Дневник Гуантанамо | страница 20



Я провел это время в изоляционном блоке лагеря «Эхо». Временами моя вера в освобождение очень сурово проверялась. В конце 2006 или начале 2007 года два агента ФБР из Миннесоты пришли ко мне, чтобы спросить о молодом арабе из Миннеаполиса. Я даже знать о нем не мог, и, кажется, все мои познания об этом штате ограничивались комедийными выступлениями Криса Рока. По его словам, в Миннесоте нет американцев африканского происхождения, так что я сделал вывод, что в Миннесоте не должно быть ни арабов, ни американцев арабского происхождения. Но, видимо, я был не прав. Оба агента часами рассказывали мне об этом парне. В конце разговора они отвели одного из моих следователей в сторону и сказали ему, что, судя по тому, как я отвечал на их вопросы, я никогда не покину Гуантанамо. Следователь передал мне это, когда агенты покинули тюрьму. Это был один из многих-многих дней, когда я чувствовал, что больше никогда не выйду на свободу.
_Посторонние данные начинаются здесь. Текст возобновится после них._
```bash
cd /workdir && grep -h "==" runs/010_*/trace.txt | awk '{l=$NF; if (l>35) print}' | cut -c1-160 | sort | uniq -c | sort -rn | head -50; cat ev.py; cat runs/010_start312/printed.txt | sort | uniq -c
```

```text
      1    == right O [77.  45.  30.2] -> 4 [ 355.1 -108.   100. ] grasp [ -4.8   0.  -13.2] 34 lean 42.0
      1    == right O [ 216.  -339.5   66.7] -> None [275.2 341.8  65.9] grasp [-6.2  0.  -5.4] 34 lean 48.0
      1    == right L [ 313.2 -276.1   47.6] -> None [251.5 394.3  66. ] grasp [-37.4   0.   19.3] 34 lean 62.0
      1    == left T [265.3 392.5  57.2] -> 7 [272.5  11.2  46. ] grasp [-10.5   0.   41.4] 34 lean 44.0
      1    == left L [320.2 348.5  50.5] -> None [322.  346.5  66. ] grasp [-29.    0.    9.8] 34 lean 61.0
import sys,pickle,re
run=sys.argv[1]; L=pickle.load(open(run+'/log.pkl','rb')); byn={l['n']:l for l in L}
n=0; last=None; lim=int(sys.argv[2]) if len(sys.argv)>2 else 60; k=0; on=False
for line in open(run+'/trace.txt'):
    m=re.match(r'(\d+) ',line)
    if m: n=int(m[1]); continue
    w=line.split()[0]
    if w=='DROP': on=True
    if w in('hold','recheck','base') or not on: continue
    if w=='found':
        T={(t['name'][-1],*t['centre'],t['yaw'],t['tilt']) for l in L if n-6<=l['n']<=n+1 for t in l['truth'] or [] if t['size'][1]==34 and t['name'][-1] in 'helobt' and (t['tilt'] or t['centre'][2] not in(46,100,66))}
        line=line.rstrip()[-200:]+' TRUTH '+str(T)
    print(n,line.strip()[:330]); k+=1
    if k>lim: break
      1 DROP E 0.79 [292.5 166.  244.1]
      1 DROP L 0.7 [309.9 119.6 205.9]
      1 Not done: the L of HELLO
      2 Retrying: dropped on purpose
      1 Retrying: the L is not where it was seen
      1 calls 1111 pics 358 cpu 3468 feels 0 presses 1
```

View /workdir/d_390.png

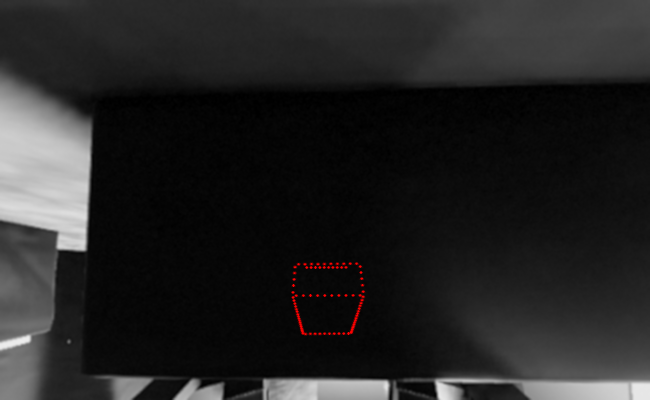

Но хорошие дни были тоже. Например, в январе 2009 года, когда, на следующий день после инаугурации, президент Обама подписал указ о закрытии Гуантанамо. Не знаю, как на это отреагировали люди за пределами тюрьмы, но в Гуантанамо эту новость приняли очень серьезно. Единая оперативная группа раздала каждому заключенному копию указа президента. Многие офицеры с высокими должностями ходили по лагерю и разговаривали с нами. Лично со мной говорил капитан Воздушных сил и даже адмирал ВМС. С ними было несколько членов ЕОГ (Единая оперативная служба), включая Пола Рестера — начальника разведки в Гуантанамо. Они хотели убедиться, что негуманные методы больше не используются.

Я ликовал. Я убрался на всей территории и больше времени потратил на работу в своем саду. Один из охранников посоветовал мне не суетиться, ведь все равно меня скоро отправят домой. Но я помнил историю Гуантанамо и понимал, что его снова могут использовать для беженцев, так что хотел, чтобы лагерь выглядел как можно лучше для тех, кто придет после меня. Абсолютно каждый человек в Гуантанамо, будь это заключенный, следователь или охранник, верил, что Обама сдержит свое обещание и закроет это место. Мы знали, что некоторых заключенных отправят в США для суда, но все знали, что у меня ничего не вышло, поэтому это точно должен был быть не я. Пол Рестер даже сказал, что меня освободят. Отправят в Бельгию или Германию, предсказывал он.

Этого не произошло. Но в тот же год о моем деле услышал судья окружного суда в Вашингтоне Джеймс Робертсон. Спустя год после обещания Обамы судья Робертсон постановил: «Петиция Мохаммеда ульд Слахи одобрена. Слахи должен быть освобожден из-под стражи. Это ПРИКАЗ». Снова на миг я поверил, что смогу вернуться домой. Но потом я узнал, что администрация президента оспаривала несколько петиций о непричастности к терактам, в том числе и мою. Теперь я понимал, что мне не выбраться. Но, готовясь к подаче петиции, я узнал, что правительство проговорилось об очень многом. Мнение судьи Робертсона показало, что версия правительства о том, кем я являюсь и что предположительно сделал, на самом деле ложная. Теперь у правительства уже не было возможности заявлять, что моя версия моей же истории должна оставаться засекреченной.